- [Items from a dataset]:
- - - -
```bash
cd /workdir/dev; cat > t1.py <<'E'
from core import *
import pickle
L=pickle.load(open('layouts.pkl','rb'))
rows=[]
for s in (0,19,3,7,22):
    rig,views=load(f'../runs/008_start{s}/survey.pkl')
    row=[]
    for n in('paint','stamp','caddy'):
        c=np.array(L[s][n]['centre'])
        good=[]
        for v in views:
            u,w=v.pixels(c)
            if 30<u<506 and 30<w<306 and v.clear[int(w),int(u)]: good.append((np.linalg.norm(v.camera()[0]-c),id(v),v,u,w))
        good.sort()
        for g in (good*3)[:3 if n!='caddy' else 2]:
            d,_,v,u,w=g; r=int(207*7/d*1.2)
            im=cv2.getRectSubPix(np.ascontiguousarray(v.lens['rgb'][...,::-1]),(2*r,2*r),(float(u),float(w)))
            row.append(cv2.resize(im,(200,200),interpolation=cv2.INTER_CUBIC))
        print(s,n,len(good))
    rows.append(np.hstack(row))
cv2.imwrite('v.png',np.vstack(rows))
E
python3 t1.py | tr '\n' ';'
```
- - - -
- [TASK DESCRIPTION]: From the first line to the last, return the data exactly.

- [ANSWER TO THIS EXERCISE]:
```bash
cd /workdir/dev; cat > t1.py <<'E'
from core import *
import pickle
L=pickle.load(open('layouts.pkl','rb'))
rows=[]
for s in (0,19,3,7,22):
    rig,views=load(f'../runs/008_start{s}/survey.pkl')
    row=[]
    for n in('paint','stamp','caddy'):
        c=np.array(L[s][n]['centre'])
        good=[]
        for v in views:
            u,w=v.pixels(c)
            if 30<u<506 and 30<w<306 and v.clear[int(w),int(u)]: good.append((np.linalg.norm(v.camera()[0]-c),id(v),v,u,w))
        good.sort()
        for g in (good*3)[:3 if n!='caddy' else 2]:
            d,_,v,u,w=g; r=int(207*7/d*1.2)
            im=cv2.getRectSubPix(np.ascontiguousarray(v.lens['rgb'][...,::-1]),(2*r,2*r),(float(u),float(w)))
            row.append(cv2.resize(im,(200,200),interpolation=cv2.INTER_CUBIC))
        print(s,n,len(good))
    rows.append(np.hstack(row))
cv2.imwrite('v.png',np.vstack(rows))
E
python3 t1.py | tr '\n' ';'
```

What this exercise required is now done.